TRAPPO's Comic Book Cavalcade!

 



This week's episode is a bit of an informal discussion. We, the hosts of TRAPPO, just wanted to chat about comic books for a while, and this is the ensuant episode. (As a side-note, I am finding it extremely vexing that Blogger, this blog's host, does not recognize the word "ensuant" as valid. That's just damn stupid. Good job Blogger!) Yes, "comic books" is a rather large topic of discussion, to say the very least, but that's the beauty of comics. The medium is so much bigger than any one thing. The comic book is extraordinarily versatile, an innocuous-seeming folded and stapled pamphlet, inside of which can be... anything. The only limit is the imagination of the creators. Endless worlds of possibilities are within comics, from the fantastic to the mundane, and everything in between. I love comics. They helped shape my personality, they helped me learn to read as a child, and they gave me permission to dream a little every day. So let's have a relaxed chat about comic books, dear listener.

You can listen below, or find TRAPPO on Apple, Google, Pocket Casts, RadioPublic, Spotify, Buggerfy for Scamcasters, and Amazon, so choose your own adventure and join us on this good-natured journey down memory lane...

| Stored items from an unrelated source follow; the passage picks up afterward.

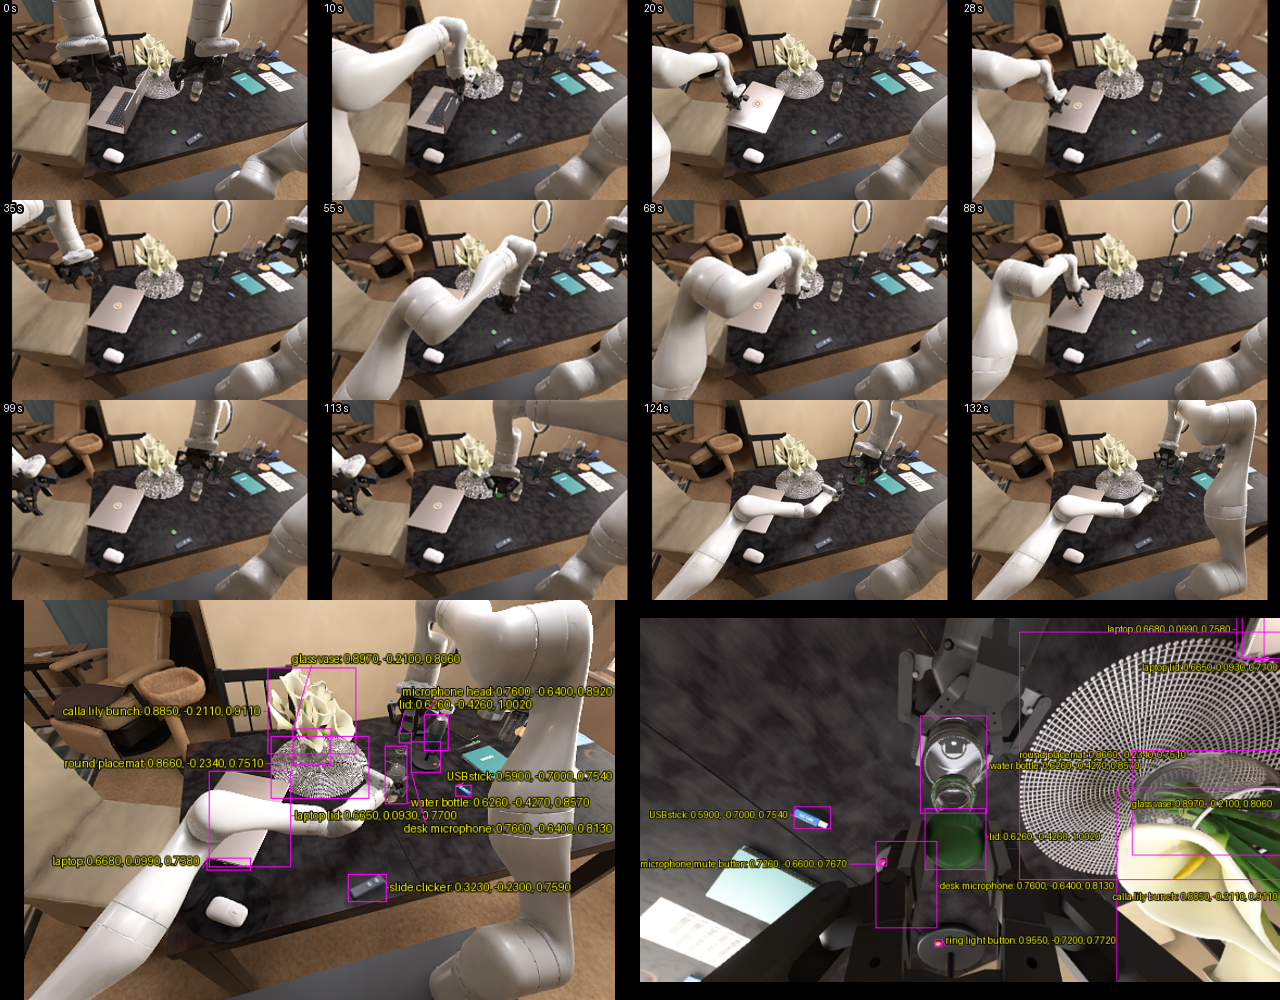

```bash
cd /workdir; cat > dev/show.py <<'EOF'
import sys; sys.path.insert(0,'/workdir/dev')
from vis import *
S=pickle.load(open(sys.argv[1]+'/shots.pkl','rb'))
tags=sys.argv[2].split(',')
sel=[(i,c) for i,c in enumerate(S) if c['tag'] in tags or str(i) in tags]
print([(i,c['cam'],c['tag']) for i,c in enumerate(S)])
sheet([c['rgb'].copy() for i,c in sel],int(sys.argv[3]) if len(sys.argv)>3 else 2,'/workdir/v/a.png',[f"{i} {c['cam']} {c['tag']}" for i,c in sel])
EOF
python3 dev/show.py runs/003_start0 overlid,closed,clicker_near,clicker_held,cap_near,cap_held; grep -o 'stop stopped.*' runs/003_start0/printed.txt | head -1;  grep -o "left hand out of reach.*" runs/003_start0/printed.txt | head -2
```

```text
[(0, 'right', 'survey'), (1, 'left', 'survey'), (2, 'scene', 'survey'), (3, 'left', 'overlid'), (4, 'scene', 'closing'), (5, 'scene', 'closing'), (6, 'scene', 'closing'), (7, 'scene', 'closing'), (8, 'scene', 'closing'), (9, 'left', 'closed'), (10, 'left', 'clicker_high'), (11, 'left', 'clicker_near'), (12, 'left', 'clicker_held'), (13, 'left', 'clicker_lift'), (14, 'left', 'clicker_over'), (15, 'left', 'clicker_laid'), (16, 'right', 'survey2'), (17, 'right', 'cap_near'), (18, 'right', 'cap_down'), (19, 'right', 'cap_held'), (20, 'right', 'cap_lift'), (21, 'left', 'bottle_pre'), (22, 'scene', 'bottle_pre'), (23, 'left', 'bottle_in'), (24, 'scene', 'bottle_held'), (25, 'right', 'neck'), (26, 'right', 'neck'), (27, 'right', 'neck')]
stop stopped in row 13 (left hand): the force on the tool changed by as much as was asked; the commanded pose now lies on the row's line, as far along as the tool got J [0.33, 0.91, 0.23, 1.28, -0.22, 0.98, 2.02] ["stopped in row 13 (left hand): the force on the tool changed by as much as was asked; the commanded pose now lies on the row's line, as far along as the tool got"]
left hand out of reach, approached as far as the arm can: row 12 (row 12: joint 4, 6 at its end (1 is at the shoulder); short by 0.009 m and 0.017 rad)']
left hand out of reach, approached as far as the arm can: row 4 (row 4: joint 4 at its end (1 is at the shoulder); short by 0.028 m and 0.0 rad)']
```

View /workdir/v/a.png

Join the conversation! Tell us all about your cherished comic book memories below. And if you're feeling a bit more verbose, you could always send us those memories in a big, sprawling email. Our address is trapposhow@gmail.com, so click away and sound off! Thanks for listening!

Comments

  1. Who reads comics anymore? I read a lot of manga, and so do my friends. If we want to see Batman or Iron Mana we’ll see a movie. Chainsaw Man is better than anything Marvel Comics is publishing today.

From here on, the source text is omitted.